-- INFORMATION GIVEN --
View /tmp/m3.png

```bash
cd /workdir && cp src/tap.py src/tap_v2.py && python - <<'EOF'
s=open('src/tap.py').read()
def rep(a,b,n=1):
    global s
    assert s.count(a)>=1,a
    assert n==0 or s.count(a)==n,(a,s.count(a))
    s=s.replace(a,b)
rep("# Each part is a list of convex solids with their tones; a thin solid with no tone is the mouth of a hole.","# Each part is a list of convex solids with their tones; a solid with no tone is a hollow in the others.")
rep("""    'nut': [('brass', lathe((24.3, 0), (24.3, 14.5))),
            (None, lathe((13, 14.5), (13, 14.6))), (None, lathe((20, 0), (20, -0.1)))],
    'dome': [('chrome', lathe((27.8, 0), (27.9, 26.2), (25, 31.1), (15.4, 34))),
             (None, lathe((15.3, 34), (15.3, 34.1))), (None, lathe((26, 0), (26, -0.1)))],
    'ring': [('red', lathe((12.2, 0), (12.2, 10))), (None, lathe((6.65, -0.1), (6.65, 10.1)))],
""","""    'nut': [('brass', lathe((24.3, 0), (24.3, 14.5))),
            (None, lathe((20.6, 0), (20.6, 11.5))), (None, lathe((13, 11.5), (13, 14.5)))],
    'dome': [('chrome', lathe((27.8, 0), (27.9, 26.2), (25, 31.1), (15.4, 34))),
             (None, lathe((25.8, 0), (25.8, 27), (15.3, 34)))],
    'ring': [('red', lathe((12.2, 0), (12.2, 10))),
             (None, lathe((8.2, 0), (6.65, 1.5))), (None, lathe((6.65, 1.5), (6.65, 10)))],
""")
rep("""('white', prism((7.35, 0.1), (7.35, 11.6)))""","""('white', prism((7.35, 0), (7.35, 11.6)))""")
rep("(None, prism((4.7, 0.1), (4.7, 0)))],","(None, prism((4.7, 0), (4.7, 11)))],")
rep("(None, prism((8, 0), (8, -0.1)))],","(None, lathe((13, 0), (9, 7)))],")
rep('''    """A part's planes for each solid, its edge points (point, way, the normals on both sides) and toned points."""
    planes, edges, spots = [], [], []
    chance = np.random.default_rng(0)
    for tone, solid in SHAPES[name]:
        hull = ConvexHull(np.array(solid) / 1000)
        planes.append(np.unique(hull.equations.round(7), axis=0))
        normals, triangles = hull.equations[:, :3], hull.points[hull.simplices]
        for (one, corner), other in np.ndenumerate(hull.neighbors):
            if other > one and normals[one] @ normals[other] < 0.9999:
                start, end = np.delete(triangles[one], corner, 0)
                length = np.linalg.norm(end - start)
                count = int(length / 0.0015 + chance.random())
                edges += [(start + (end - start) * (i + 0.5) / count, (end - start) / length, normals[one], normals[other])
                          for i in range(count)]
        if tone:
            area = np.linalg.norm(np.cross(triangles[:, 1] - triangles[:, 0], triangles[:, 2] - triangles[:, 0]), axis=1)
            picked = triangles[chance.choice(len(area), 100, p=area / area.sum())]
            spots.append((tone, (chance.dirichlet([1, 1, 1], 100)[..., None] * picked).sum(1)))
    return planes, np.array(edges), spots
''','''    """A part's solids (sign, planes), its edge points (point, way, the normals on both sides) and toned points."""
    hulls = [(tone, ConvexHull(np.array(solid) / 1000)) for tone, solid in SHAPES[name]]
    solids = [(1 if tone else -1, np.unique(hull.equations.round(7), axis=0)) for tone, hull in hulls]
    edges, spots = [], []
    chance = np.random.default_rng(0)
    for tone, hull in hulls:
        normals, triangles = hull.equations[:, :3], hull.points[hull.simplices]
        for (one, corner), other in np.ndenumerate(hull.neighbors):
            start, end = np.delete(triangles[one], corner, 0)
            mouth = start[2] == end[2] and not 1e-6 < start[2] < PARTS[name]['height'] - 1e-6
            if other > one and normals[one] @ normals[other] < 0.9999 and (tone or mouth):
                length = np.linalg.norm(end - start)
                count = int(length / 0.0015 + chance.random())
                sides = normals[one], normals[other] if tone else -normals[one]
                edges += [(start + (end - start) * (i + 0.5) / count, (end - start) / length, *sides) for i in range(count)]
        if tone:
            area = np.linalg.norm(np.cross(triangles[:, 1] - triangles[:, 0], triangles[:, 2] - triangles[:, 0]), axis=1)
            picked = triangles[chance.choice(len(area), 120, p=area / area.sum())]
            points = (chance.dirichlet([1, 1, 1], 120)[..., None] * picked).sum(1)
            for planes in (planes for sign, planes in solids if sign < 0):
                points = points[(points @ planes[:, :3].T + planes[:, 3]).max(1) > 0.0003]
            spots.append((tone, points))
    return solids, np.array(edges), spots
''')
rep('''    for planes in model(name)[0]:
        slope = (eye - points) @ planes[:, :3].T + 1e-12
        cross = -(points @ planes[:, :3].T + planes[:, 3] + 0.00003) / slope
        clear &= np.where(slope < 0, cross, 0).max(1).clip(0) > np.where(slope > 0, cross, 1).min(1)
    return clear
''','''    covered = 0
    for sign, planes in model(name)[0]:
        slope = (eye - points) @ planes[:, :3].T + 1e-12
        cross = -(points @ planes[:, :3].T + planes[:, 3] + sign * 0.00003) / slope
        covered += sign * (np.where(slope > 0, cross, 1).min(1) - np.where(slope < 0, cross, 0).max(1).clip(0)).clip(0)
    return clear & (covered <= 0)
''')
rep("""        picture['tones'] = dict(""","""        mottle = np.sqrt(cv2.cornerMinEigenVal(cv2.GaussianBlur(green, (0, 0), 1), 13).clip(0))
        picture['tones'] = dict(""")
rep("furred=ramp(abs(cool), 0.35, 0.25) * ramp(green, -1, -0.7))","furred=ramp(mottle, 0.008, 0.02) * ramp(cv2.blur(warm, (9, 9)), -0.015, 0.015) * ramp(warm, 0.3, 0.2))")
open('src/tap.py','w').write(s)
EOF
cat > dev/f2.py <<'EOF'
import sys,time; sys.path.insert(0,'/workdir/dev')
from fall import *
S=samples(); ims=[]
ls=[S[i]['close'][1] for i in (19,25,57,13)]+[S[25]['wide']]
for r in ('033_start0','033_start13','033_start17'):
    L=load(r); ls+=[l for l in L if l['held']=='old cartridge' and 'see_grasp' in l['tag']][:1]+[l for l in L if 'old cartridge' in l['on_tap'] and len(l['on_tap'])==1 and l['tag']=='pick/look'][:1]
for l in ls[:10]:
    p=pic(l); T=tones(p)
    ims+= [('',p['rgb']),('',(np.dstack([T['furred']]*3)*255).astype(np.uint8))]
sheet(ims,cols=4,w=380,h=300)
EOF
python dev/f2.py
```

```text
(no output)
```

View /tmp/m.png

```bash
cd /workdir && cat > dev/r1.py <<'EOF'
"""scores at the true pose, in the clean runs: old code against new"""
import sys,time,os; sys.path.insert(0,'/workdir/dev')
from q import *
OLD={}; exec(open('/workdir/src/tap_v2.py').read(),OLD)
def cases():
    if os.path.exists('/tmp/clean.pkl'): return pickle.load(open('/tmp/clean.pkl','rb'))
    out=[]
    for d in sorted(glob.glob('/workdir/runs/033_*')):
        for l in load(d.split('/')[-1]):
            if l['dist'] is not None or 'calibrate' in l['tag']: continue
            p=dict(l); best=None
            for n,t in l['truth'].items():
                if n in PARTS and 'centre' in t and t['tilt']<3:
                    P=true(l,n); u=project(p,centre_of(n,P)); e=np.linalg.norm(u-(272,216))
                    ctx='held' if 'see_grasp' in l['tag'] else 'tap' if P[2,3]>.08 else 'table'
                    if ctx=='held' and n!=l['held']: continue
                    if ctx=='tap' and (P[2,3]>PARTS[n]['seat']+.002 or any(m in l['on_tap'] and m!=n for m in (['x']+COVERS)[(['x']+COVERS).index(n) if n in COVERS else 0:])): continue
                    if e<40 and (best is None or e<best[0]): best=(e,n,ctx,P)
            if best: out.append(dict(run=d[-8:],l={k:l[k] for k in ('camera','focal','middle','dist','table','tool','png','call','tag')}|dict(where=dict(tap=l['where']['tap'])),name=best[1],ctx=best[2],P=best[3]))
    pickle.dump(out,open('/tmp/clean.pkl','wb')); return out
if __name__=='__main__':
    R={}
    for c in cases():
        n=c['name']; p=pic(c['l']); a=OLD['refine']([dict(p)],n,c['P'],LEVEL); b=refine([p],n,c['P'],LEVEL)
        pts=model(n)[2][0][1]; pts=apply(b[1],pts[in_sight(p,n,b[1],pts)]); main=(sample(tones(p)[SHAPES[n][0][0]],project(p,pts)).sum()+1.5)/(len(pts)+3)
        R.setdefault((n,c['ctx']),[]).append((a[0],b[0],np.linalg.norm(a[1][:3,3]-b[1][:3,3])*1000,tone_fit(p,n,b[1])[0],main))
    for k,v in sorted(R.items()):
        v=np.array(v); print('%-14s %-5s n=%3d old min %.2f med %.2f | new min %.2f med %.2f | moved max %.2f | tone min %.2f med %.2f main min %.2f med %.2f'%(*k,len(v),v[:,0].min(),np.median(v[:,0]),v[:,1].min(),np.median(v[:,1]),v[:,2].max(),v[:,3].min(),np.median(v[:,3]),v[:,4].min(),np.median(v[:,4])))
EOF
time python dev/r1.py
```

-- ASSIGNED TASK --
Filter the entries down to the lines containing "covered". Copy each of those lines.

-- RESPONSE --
''','''    covered = 0
        covered += sign * (np.where(slope > 0, cross, 1).min(1) - np.where(slope < 0, cross, 0).max(1).clip(0)).clip(0)
    return clear & (covered <= 0)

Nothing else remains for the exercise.